Несмотря на то, что спать командирам в эти сутки довелось не более двух часов, они уже стояли на плацу полностью экипированными с хронометрами в руках. Каждый из них контролировал выход по тревоге своего подразделения.
Бойцы, еще не отошедшие ото сна, с выпученными глазами выбегали из казармы и ничего понимали, что же случилось: боевая тревога или учебная? Собрав в охапку оружие, вещевые мешки, саперные лопатки, сумки для магазинов, противогазы, мы пулей пролетали мимо дневального, рискуя задеть его чем-нибудь из снаряжения.

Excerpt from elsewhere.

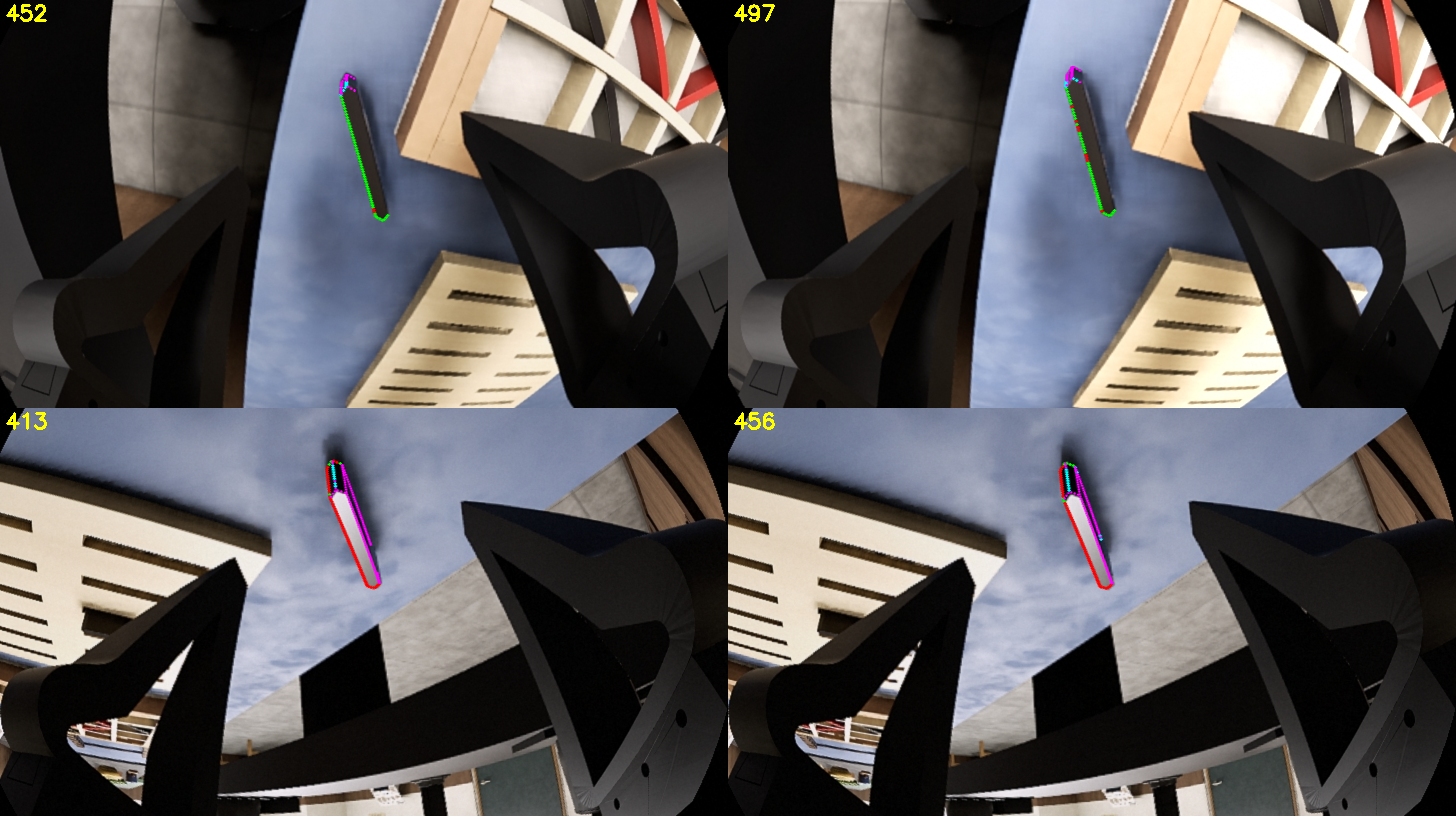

– Ну чё встал на проходе, отойди в сторону! Не видишь, мешаешь? – сердито ворчали мы на своих товарищей, замешкавшихся было в «оружейке». Для нас в утренние часы, а особенно в такие моменты, любая мелочь представляла серьезный раздражитель.
Выбежав на плац, побросав на землю все, что было в руках, мы начинали надевать на себя всю амуницию и продолжали теряться в догадках:
– Мужики, зачем нас подняли в такую рань? Али случилось что?
– Случилось, случилось. Сейчас все узнаем.
– Наверное, опять банда объявилась!
– Смотрите, а ведь кроме нас больше никого не подняли по тревоге. Одни мы, минометчики.
– И то верно! А где же стрелковые роты?
– А может быть, их раньше увезли на операцию?
Но бдительные и строгие командиры отделений не дали продолжить нам до конца выяснить картину. Началась перекличка:
– Отделение, равняйсь! Смирно! Красноармеец Феськов!
– Я!
– Горбунов!
– Я!
– Усанов!
Молчание.
– Красноармеец Усанов! – голос сержанта зазвучал уже более жестко, и все мы повернули головы в сторону левого фланга строя, где должен был находится Усанов. Его там не было.